Interview with Guadalupe Garcia McCall

Shame the StarsToday we welcome Guadalupe Garcia McCall to share about her most recent book Shame the StarsI really enjoyed reading this amazing historical romance and was excited to be able to find out more about the book.

Publisher’s summary: Eighteen-year-old Joaquín del Toro’s future looks bright. With his older brother in the priesthood, he’s set to inherit his family’s Texas ranch. He’s in love with Dulceña—and she’s in love with him. But it’s 1915, and trouble has been brewing along the US-Mexico border. On one side, the Mexican Revolution is taking hold; on the other, Texas Rangers fight Tejano insurgents, and ordinary citizens are caught in the middle.

As tensions grow, Joaquín is torn away from Dulceña, whose father’s critical reporting on the Rangers in the local newspaper has driven a wedge between their families. Joaquín’s own father insists that the Rangers are their friends, and refuses to take sides in the conflict. But when their family ranch becomes a target, Joaquín must decide how he will stand up for what’s right.

Shame the Stars is a rich reimagining of Romeo and Juliet set in Texas during the explosive years of Mexico’s revolution. Filled with period detail, captivating romance, and political intrigue, it brings Shakespeare’s classic to life in an entirely new way.

Crystal’s Review


 

The Texas-Mexico border during the Mexican Revolution is an intriguing time and place for a novel. How did you come to the idea of that particular setting?

I really wasn’t looking for an idea. The story’s main character, Joaquín, came to me fully fledged, wanting to tell me his story in the middle of the night. I had gone to bed upset after reading about the lynching of Mexicanos in South Texas during the matanza, the rebellion of 1915, in Dr. Johnson’s book, Revolution in Texas. My son, James, had introduced me to the book that night, and I’d stayed up late pouring over the details, looking at the horrific picture of two Texas Rangers proudly sitting on their horses with the ropes still tied around the corpses of two so-called “rebels” laying in front of them. That picture became a postcard.

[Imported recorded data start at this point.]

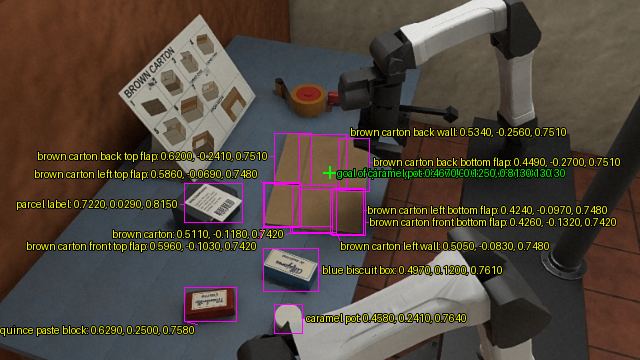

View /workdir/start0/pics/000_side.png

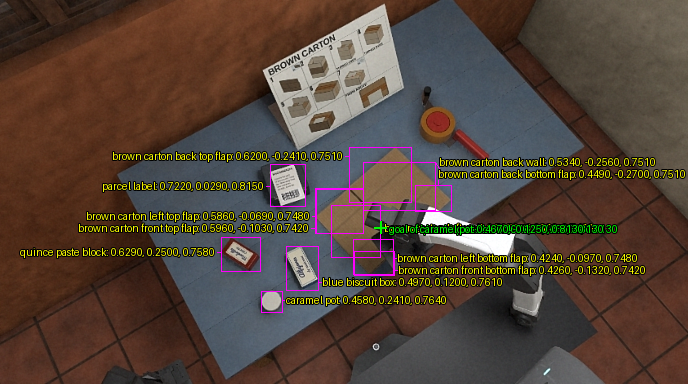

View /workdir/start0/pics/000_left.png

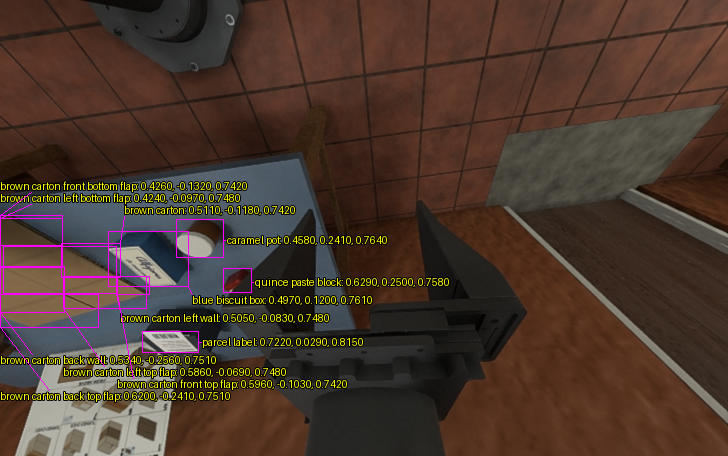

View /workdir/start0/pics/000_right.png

People bought it and sent it to their loved ones. The sadness that overwhelmed me as I thought about all the people who suffered at the hands of the Rangers and their nefarious posses overwhelmed me, and I went to bed dejected that night.

At around 3 o’clock that morning, Joaquín’s voice awakened me. I could hear him talking to me, telling me his story. “Me llamo Joaquín del Toro, and I live at Rancho Las Moras,” he said, and after the third time I heard his voice, I got up, went to the bathroom, put down the toilet seat, and started writing on my notepad, because I thought it was just going to be a small thread, a small poem perhaps, something to get rid of the ghost of those horrible pictures I’d seen online of Mexicanos lynched in the chaparral. Well, it turned out to be much more than that, and five years later, the book is finally done and I’m glad I got up and listened to Joaquín. His story is important to me. His voice lives in my heart.

Do you see connections between conflicts of that time and situations/events in the present?

Oh, yes. Unfortunately, there is still a lot of prejudice against Hispanics in this country. The current political climate is riddled with anger and hate and intolerance. But there is a lot of support too. Thank God we have people who see us for who we really are, as hard-working, respectful citizens of this country. I became an American citizen because I love this country. I love it as much as I love my Mexico. American has shaped me as much as Mexico has shaped me, and for that reason alone I love living on the border. I am no different than most of the Mexican-Americans I know, good, honest people straddling two worlds, two languages, two loves.

How did writing Shame the Stars differ from writing your previous novels?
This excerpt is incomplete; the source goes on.